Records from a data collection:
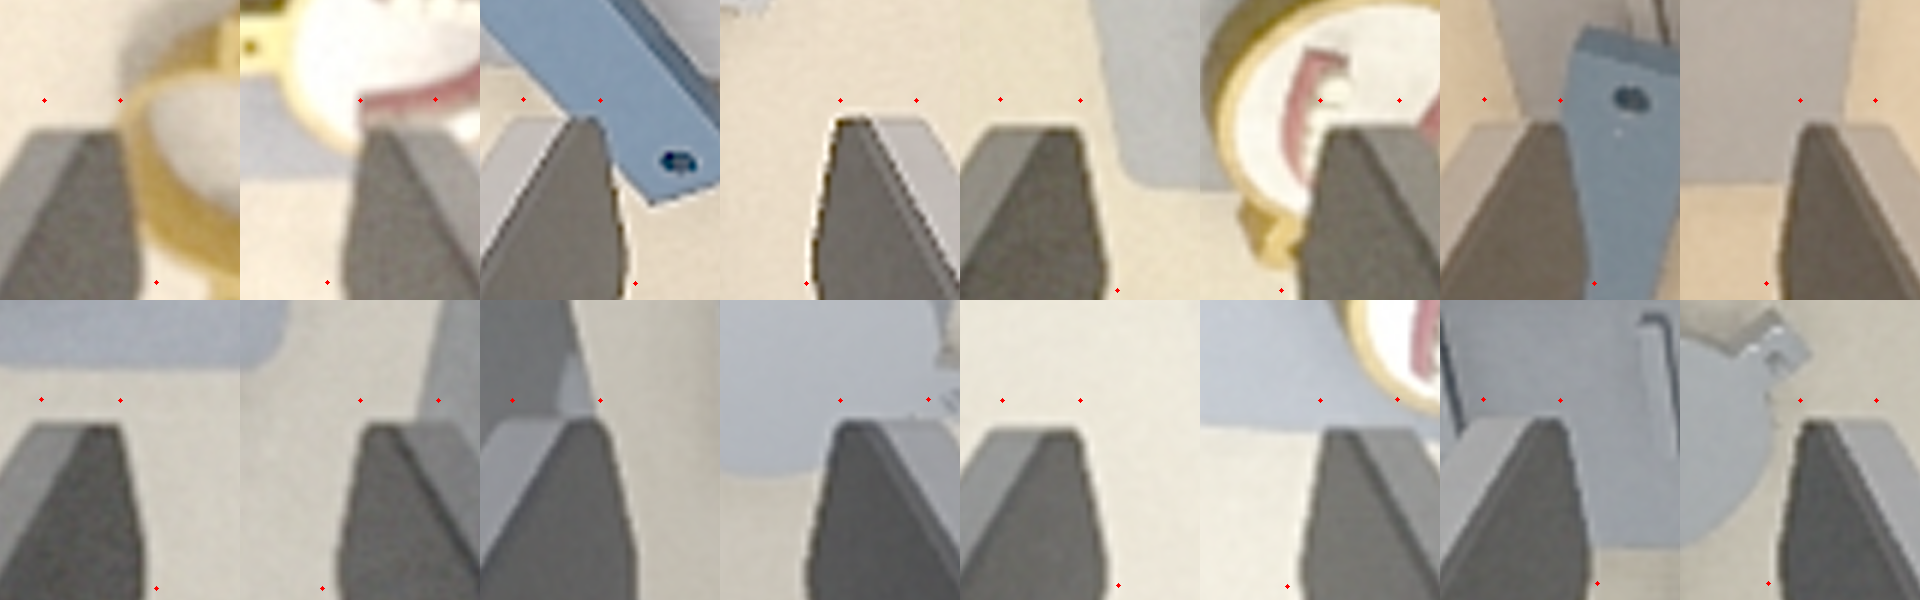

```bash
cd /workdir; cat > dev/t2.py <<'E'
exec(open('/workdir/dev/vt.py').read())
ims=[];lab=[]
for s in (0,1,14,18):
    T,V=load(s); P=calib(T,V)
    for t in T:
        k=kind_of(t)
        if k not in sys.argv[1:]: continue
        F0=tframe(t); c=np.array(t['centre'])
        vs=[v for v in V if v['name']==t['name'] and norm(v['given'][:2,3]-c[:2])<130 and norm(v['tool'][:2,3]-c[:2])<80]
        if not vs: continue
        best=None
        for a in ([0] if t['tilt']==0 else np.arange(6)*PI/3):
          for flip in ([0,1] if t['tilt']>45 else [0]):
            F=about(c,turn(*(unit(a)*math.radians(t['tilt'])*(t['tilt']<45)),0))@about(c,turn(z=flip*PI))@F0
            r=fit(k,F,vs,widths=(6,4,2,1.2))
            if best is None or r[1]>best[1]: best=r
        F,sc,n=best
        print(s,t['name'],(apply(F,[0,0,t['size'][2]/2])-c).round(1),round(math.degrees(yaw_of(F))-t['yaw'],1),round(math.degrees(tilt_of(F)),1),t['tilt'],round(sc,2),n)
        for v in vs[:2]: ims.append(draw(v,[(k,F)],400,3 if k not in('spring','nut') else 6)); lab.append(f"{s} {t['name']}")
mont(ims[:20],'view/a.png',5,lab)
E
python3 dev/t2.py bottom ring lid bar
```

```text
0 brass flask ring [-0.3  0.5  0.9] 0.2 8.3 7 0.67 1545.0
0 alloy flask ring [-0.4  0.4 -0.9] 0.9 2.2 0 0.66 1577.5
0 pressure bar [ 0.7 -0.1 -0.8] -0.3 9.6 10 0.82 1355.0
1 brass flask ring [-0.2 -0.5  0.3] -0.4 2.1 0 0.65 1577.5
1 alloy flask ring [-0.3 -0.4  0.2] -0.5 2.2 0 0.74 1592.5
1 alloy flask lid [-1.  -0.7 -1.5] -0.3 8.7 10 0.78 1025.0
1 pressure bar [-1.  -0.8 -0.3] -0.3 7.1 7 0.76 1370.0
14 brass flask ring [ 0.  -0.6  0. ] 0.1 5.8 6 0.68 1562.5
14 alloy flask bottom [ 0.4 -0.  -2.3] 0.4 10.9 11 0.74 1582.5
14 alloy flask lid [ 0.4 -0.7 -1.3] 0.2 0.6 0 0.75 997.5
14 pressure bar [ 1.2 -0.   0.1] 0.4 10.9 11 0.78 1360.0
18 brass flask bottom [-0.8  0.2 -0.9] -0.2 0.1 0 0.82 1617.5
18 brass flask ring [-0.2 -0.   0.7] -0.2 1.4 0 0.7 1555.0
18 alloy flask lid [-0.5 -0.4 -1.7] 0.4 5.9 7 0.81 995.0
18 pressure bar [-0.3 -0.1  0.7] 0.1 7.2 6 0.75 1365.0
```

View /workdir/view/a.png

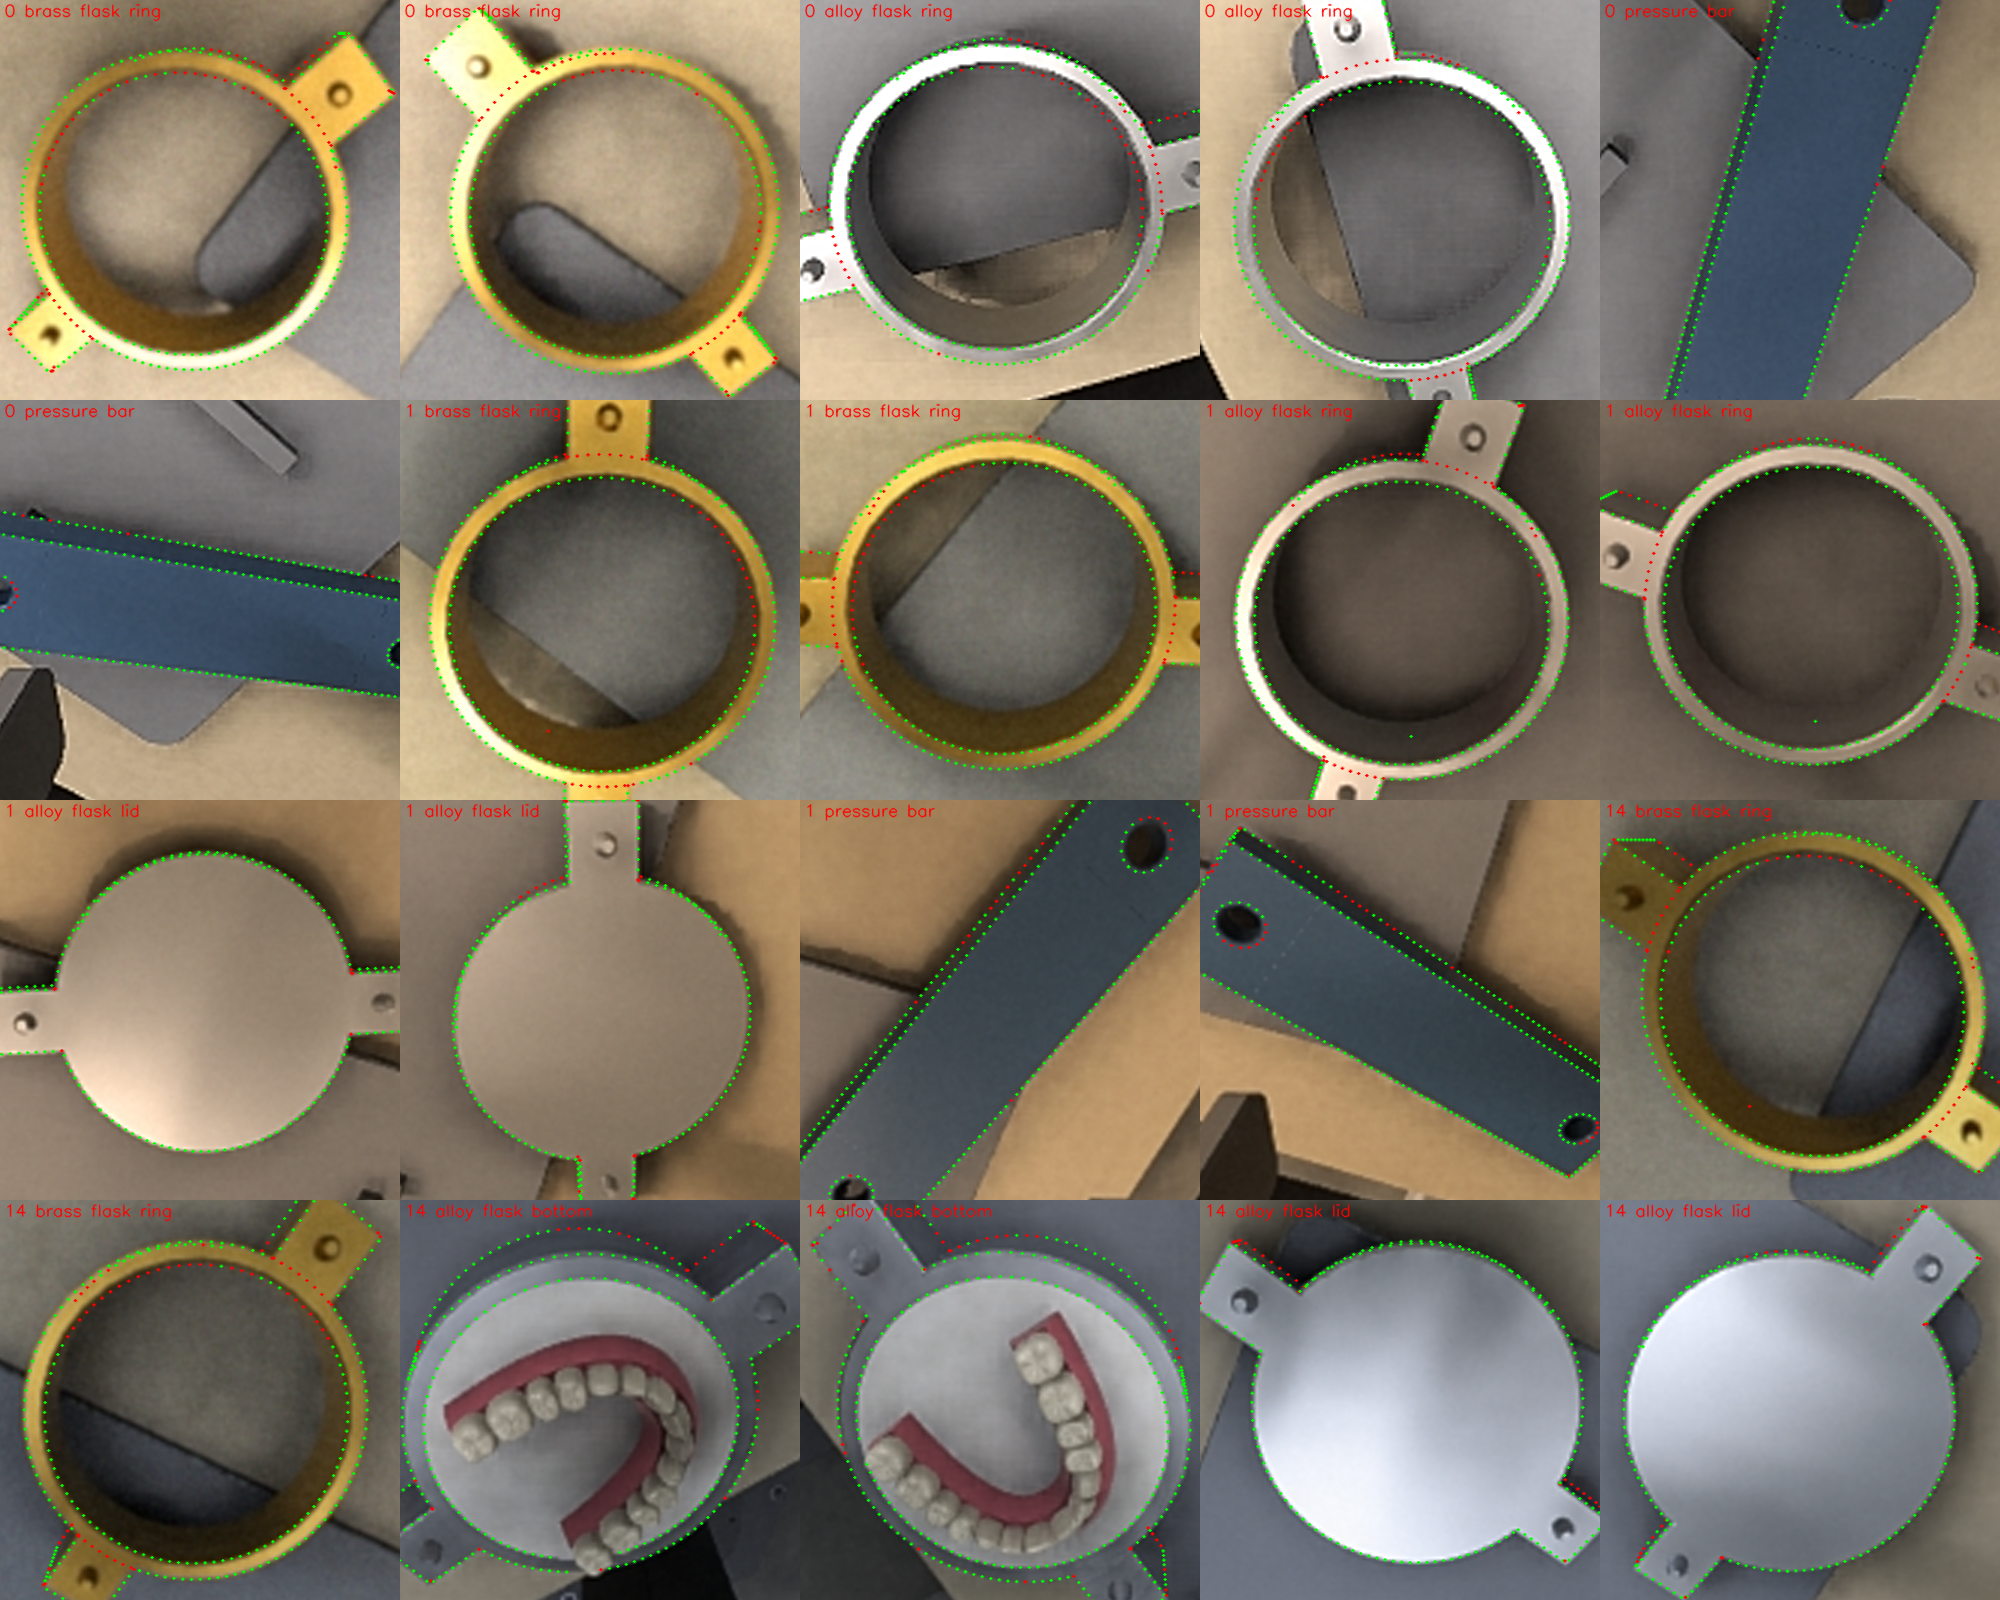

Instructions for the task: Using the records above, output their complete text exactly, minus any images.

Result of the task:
```bash
cd /workdir; cat > dev/t2.py <<'E'
exec(open('/workdir/dev/vt.py').read())
ims=[];lab=[]
for s in (0,1,14,18):
    T,V=load(s); P=calib(T,V)
    for t in T:
        k=kind_of(t)
        if k not in sys.argv[1:]: continue
        F0=tframe(t); c=np.array(t['centre'])
        vs=[v for v in V if v['name']==t['name'] and norm(v['given'][:2,3]-c[:2])<130 and norm(v['tool'][:2,3]-c[:2])<80]
        if not vs: continue
        best=None
        for a in ([0] if t['tilt']==0 else np.arange(6)*PI/3):
          for flip in ([0,1] if t['tilt']>45 else [0]):
            F=about(c,turn(*(unit(a)*math.radians(t['tilt'])*(t['tilt']<45)),0))@about(c,turn(z=flip*PI))@F0
            r=fit(k,F,vs,widths=(6,4,2,1.2))
            if best is None or r[1]>best[1]: best=r
        F,sc,n=best
        print(s,t['name'],(apply(F,[0,0,t['size'][2]/2])-c).round(1),round(math.degrees(yaw_of(F))-t['yaw'],1),round(math.degrees(tilt_of(F)),1),t['tilt'],round(sc,2),n)
        for v in vs[:2]: ims.append(draw(v,[(k,F)],400,3 if k not in('spring','nut') else 6)); lab.append(f"{s} {t['name']}")
mont(ims[:20],'view/a.png',5,lab)
E
python3 dev/t2.py bottom ring lid bar
```

```text
0 brass flask ring [-0.3  0.5  0.9] 0.2 8.3 7 0.67 1545.0
0 alloy flask ring [-0.4  0.4 -0.9] 0.9 2.2 0 0.66 1577.5
0 pressure bar [ 0.7 -0.1 -0.8] -0.3 9.6 10 0.82 1355.0
1 brass flask ring [-0.2 -0.5  0.3] -0.4 2.1 0 0.65 1577.5
1 alloy flask ring [-0.3 -0.4  0.2] -0.5 2.2 0 0.74 1592.5
1 alloy flask lid [-1.  -0.7 -1.5] -0.3 8.7 10 0.78 1025.0
1 pressure bar [-1.  -0.8 -0.3] -0.3 7.1 7 0.76 1370.0
14 brass flask ring [ 0.  -0.6  0. ] 0.1 5.8 6 0.68 1562.5
14 alloy flask bottom [ 0.4 -0.  -2.3] 0.4 10.9 11 0.74 1582.5
14 alloy flask lid [ 0.4 -0.7 -1.3] 0.2 0.6 0 0.75 997.5
14 pressure bar [ 1.2 -0.   0.1] 0.4 10.9 11 0.78 1360.0
18 brass flask bottom [-0.8  0.2 -0.9] -0.2 0.1 0 0.82 1617.5
18 brass flask ring [-0.2 -0.   0.7] -0.2 1.4 0 0.7 1555.0
18 alloy flask lid [-0.5 -0.4 -1.7] 0.4 5.9 7 0.81 995.0
18 pressure bar [-0.3 -0.1  0.7] 0.1 7.2 6 0.75 1365.0
```

View /workdir/view/a.png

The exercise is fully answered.